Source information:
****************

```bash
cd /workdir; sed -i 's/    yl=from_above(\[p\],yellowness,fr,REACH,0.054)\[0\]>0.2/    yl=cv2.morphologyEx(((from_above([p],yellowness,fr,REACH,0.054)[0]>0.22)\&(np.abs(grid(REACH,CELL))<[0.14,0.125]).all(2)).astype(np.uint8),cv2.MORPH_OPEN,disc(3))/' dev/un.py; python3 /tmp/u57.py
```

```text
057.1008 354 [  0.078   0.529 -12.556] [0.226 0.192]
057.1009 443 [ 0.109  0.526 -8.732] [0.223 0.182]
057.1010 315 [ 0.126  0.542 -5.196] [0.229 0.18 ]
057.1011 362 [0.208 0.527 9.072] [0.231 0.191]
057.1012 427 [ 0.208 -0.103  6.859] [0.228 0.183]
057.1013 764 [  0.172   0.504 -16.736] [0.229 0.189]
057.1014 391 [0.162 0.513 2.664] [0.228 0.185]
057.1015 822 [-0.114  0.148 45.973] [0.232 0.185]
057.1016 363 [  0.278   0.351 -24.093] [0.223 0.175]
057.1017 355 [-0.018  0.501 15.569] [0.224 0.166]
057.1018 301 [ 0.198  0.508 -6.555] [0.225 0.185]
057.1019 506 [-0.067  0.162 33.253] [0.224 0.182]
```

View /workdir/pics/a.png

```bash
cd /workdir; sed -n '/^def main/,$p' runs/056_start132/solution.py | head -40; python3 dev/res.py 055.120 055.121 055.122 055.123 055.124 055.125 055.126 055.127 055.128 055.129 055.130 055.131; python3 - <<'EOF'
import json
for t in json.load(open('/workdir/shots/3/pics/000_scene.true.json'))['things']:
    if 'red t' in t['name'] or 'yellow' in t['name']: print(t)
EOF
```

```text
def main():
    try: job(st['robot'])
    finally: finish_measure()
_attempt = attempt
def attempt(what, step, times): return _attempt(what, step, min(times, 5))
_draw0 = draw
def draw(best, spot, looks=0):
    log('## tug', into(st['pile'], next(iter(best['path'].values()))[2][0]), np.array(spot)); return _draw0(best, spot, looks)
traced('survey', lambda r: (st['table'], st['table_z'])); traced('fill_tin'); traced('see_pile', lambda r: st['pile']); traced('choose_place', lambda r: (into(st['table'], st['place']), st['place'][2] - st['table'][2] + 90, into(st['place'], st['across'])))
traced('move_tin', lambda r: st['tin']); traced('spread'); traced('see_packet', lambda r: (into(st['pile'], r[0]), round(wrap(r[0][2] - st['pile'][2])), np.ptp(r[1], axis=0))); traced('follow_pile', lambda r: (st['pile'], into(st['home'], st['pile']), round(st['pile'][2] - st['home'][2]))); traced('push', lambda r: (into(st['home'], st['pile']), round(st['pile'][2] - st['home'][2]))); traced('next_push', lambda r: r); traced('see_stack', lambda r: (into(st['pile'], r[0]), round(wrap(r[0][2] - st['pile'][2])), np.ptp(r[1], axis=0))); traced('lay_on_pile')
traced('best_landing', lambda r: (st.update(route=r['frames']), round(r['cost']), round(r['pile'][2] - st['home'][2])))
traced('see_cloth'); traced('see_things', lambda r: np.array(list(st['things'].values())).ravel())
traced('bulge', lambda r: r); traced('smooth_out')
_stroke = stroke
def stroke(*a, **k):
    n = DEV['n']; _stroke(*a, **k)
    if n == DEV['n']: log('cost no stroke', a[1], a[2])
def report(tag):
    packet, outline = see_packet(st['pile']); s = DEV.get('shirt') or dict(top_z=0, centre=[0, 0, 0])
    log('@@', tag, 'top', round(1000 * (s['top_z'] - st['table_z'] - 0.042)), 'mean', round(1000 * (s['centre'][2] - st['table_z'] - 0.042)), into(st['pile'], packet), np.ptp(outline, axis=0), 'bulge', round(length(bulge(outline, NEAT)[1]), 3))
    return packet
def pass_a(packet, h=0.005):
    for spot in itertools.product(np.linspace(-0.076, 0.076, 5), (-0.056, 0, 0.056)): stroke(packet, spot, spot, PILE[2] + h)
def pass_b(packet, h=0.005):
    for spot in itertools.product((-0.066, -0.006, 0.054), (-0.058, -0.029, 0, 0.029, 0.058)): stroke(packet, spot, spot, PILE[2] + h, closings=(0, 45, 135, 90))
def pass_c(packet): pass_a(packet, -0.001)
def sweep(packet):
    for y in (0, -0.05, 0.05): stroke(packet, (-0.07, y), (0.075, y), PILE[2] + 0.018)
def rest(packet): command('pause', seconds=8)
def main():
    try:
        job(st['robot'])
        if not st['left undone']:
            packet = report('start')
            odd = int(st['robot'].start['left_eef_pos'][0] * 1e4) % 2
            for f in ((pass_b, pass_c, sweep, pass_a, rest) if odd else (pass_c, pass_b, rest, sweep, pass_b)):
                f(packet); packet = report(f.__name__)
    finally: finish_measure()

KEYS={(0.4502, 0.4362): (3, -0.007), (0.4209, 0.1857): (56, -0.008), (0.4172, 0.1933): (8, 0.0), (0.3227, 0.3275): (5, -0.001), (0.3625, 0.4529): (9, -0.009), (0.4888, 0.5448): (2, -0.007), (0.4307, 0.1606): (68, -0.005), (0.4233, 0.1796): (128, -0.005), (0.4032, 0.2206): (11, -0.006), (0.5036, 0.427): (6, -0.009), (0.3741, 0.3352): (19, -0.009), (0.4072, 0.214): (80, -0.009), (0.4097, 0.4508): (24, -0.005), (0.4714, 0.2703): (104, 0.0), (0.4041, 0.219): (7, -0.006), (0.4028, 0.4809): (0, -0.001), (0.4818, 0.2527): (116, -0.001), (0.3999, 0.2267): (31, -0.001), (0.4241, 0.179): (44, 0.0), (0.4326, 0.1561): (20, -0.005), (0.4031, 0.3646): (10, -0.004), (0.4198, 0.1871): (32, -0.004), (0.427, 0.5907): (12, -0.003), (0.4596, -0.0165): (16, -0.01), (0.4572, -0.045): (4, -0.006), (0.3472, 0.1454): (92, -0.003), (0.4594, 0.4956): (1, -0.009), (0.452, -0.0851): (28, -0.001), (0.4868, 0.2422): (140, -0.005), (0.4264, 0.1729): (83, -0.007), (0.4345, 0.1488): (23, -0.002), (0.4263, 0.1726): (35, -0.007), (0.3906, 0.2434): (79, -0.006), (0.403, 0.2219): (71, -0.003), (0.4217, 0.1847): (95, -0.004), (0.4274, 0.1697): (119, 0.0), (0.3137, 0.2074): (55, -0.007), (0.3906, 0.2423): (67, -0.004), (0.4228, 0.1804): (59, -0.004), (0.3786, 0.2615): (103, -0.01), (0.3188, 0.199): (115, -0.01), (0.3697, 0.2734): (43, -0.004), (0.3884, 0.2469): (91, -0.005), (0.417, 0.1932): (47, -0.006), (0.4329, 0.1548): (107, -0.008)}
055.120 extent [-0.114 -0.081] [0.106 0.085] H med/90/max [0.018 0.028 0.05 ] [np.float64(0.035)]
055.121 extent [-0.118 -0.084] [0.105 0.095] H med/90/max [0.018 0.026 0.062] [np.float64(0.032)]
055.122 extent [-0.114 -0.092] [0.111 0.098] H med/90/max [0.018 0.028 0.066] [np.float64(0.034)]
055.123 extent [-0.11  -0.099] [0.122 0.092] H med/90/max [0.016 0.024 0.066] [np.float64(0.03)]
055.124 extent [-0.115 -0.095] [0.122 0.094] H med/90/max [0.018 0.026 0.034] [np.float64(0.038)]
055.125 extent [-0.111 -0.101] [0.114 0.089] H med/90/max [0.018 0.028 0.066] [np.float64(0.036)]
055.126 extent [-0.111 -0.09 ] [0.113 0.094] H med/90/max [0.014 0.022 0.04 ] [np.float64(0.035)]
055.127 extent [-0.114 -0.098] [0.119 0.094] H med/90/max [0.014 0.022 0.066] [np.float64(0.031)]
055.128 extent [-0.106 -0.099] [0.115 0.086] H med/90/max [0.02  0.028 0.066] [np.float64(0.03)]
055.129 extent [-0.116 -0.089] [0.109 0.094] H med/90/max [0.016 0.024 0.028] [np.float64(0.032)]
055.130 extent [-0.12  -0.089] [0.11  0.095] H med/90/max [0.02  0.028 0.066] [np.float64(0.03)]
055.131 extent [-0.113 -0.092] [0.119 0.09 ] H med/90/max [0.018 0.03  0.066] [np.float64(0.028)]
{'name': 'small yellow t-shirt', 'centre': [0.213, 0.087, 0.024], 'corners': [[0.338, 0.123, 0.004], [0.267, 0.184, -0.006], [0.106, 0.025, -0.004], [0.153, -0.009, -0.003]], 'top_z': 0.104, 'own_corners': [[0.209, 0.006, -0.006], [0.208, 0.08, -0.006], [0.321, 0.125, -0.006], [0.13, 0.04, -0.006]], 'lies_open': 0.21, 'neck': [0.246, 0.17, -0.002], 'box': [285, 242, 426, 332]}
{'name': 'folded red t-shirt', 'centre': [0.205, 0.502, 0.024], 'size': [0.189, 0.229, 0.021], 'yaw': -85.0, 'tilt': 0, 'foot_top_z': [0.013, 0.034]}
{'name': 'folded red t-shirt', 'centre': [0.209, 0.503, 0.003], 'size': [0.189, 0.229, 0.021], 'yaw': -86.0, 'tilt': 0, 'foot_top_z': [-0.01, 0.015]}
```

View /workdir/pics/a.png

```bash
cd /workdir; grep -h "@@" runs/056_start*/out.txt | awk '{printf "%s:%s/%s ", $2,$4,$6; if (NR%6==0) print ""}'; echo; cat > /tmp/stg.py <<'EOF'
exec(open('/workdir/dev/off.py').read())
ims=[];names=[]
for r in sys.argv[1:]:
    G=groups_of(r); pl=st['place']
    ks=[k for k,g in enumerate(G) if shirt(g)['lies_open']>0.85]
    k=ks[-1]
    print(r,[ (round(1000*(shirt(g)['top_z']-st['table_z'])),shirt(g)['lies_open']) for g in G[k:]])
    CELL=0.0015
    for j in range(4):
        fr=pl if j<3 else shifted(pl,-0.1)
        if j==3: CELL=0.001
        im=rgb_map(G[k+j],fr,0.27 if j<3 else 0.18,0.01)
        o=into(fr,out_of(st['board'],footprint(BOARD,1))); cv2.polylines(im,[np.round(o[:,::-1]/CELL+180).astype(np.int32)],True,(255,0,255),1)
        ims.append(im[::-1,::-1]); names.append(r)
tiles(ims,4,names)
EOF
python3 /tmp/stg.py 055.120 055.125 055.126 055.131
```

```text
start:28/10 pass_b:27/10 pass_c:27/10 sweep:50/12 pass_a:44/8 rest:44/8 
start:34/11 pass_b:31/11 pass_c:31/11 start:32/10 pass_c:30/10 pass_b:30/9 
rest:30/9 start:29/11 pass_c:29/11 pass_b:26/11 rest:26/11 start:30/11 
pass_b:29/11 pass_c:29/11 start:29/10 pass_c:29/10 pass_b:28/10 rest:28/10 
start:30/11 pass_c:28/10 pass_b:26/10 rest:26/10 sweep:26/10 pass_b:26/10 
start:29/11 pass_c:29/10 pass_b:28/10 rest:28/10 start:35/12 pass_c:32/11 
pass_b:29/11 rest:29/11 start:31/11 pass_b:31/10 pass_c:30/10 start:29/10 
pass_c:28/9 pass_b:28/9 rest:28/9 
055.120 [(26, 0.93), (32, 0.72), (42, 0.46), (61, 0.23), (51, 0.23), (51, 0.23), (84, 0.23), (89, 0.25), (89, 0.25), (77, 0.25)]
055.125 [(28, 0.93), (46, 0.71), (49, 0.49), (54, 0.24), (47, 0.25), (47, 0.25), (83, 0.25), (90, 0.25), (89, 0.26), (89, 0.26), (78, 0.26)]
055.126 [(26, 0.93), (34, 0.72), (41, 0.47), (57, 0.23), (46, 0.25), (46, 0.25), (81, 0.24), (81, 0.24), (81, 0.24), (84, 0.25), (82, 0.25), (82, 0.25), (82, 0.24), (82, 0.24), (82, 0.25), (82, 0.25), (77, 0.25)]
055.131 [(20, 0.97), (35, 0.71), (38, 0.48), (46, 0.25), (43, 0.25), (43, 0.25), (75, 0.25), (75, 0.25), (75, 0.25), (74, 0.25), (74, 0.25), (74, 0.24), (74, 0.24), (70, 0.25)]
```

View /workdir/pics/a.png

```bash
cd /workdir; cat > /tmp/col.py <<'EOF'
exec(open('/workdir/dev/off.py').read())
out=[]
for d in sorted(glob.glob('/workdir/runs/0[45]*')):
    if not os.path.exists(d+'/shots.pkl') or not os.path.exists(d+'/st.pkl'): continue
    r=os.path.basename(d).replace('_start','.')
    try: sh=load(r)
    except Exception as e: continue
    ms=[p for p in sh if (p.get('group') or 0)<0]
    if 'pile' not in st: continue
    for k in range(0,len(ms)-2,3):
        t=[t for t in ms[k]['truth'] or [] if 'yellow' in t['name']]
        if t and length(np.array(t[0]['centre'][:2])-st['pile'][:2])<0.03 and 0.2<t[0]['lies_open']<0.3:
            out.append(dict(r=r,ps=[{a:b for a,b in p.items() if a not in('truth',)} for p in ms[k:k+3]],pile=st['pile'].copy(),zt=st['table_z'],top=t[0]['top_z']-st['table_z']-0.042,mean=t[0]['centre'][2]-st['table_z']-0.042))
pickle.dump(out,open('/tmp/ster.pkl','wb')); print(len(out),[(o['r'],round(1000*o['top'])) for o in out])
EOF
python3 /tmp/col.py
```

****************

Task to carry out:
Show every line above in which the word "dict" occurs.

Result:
    packet, outline = see_packet(st['pile']); s = DEV.get('shirt') or dict(top_z=0, centre=[0, 0, 0])
            out.append(dict(r=r,ps=[{a:b for a,b in p.items() if a not in('truth',)} for p in ms[k:k+3]],pile=st['pile'].copy(),zt=st['table_z'],top=t[0]['top_z']-st['table_z']-0.042,mean=t[0]['centre'][2]-st['table_z']-0.042))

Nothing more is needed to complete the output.